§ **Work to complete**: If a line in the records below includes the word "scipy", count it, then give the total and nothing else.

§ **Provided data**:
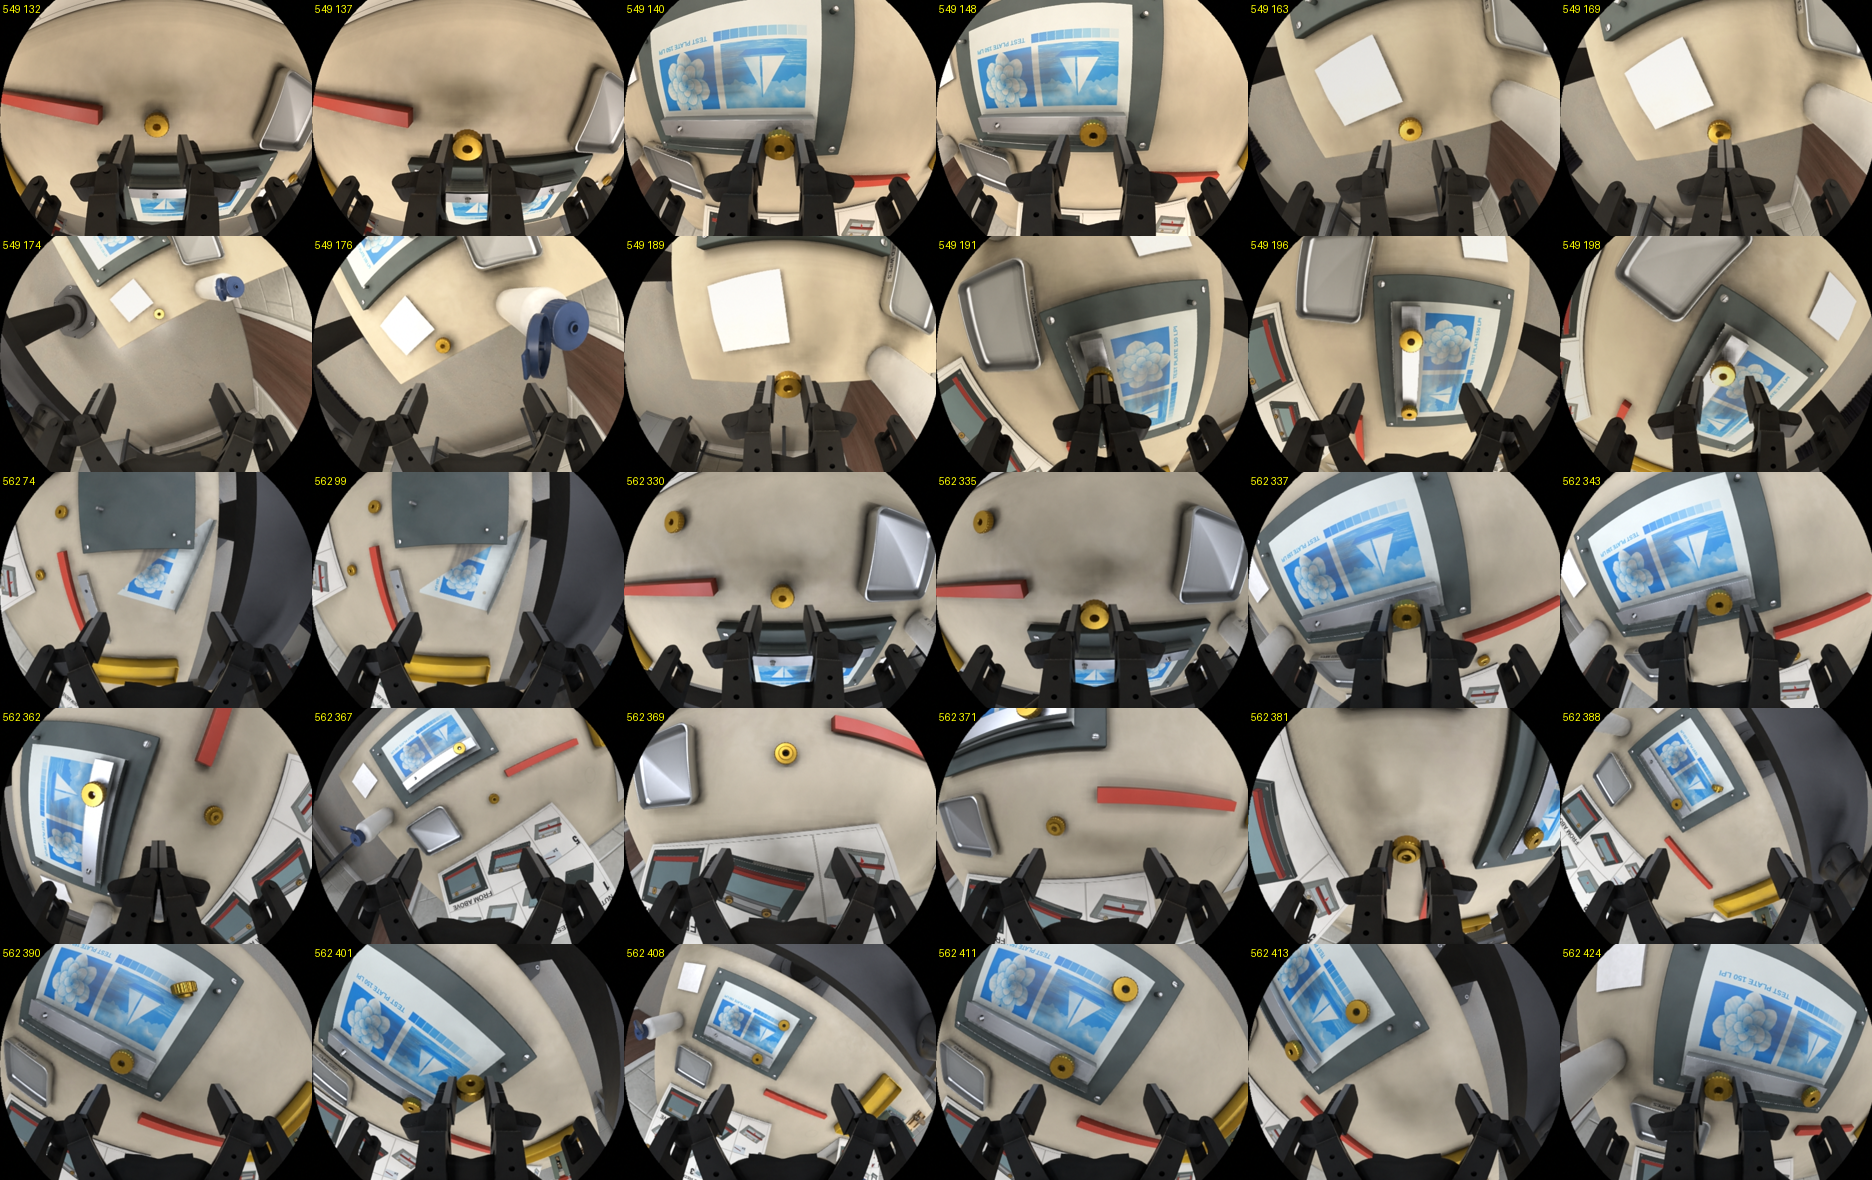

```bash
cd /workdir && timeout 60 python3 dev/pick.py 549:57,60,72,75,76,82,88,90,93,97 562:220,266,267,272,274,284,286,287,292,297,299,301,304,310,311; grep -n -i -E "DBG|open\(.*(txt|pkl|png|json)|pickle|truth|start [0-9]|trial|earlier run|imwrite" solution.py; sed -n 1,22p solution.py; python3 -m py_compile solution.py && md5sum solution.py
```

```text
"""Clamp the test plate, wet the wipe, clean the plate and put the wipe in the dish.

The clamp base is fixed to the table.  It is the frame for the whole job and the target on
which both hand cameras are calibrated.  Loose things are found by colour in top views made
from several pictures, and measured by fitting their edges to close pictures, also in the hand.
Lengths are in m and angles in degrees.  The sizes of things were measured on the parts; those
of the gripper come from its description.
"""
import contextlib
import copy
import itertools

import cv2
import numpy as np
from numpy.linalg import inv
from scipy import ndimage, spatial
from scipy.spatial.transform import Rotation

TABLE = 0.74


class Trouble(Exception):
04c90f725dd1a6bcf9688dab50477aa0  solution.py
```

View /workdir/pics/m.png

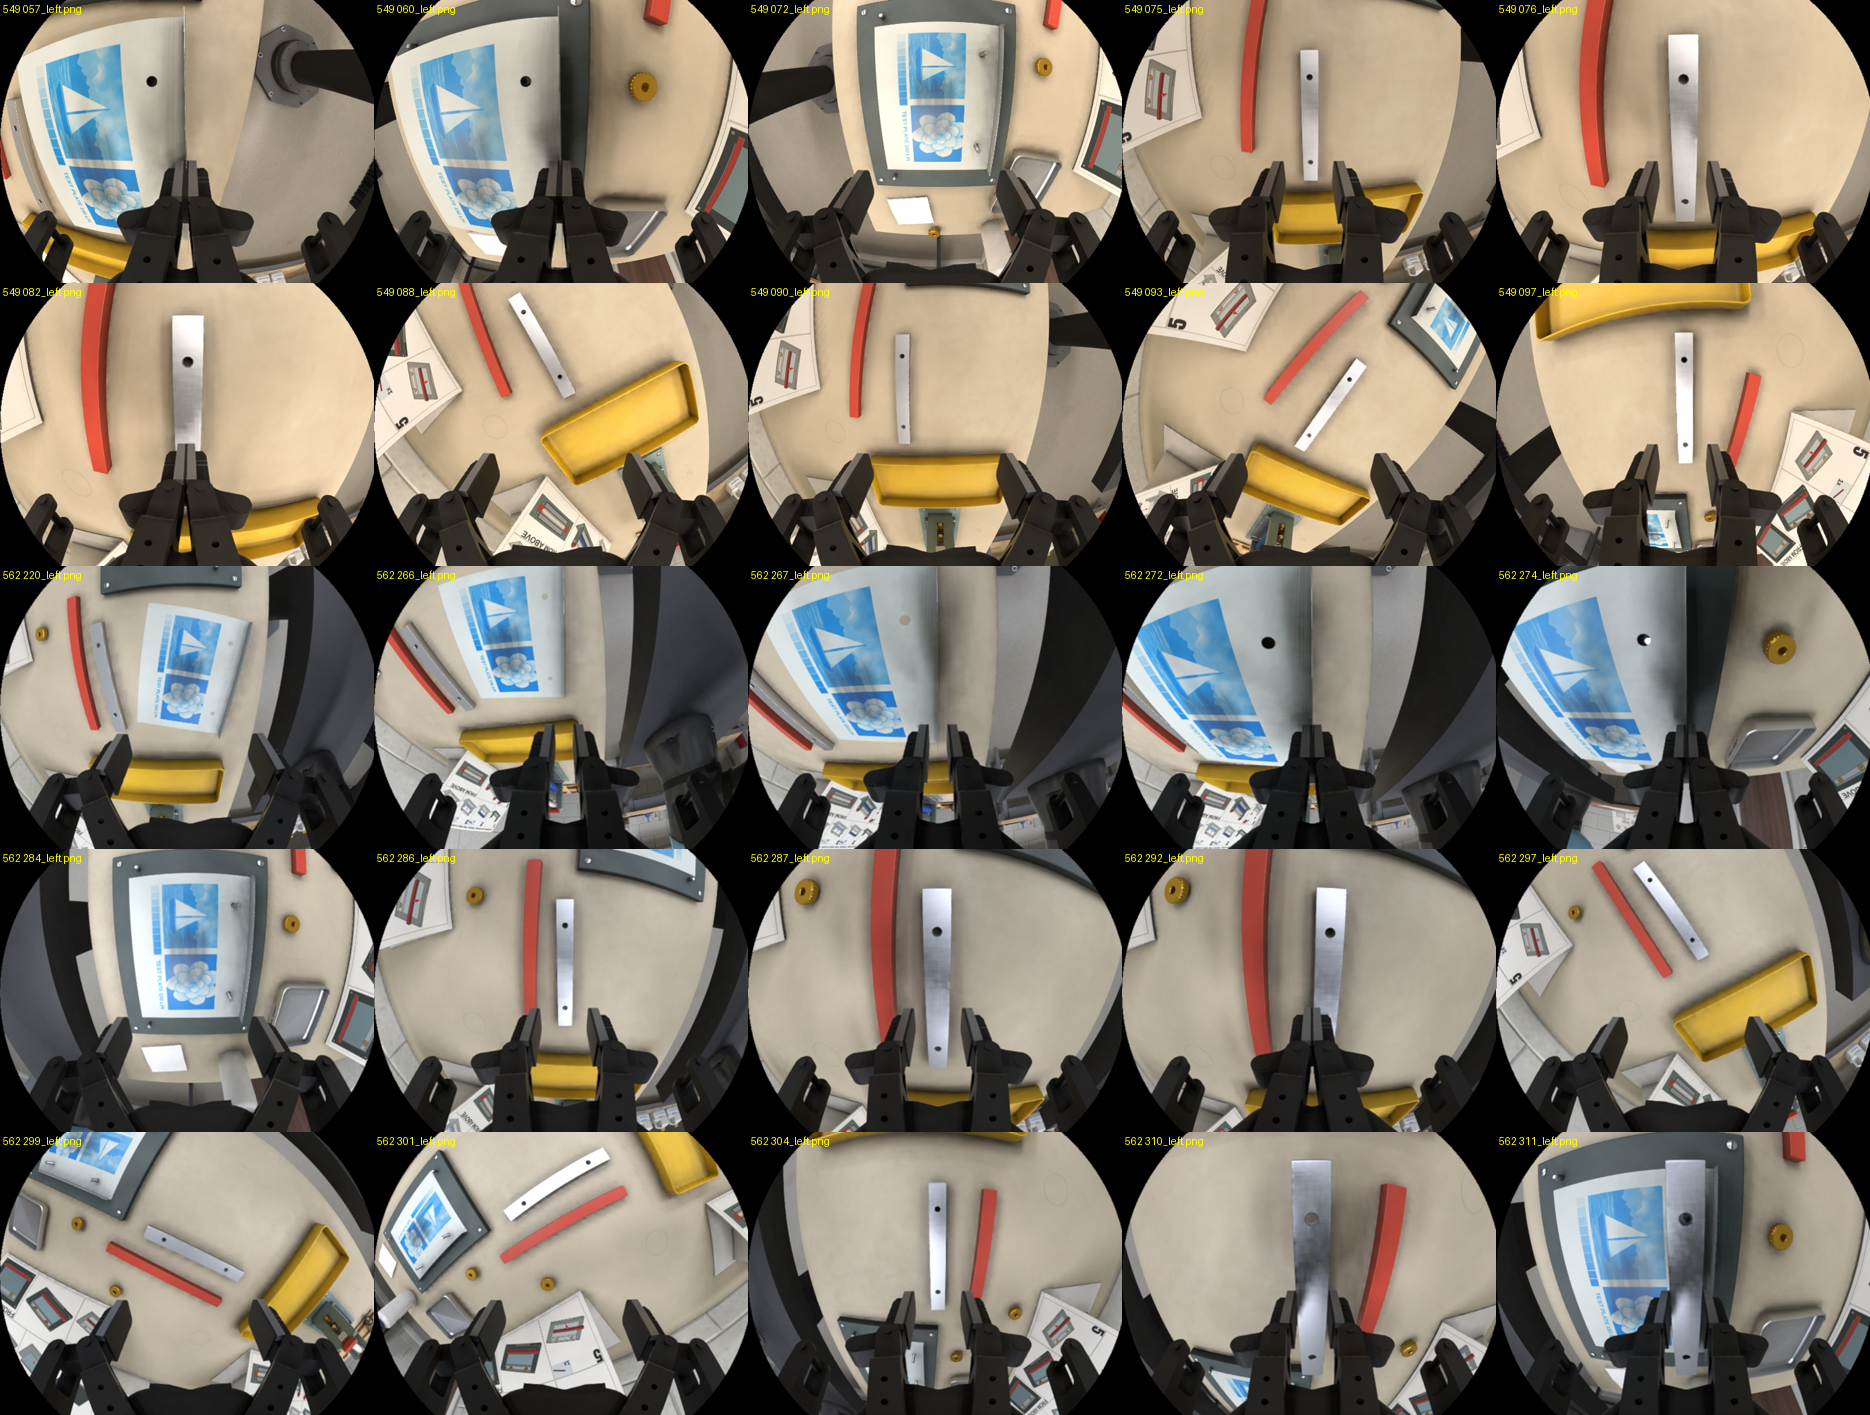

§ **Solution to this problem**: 2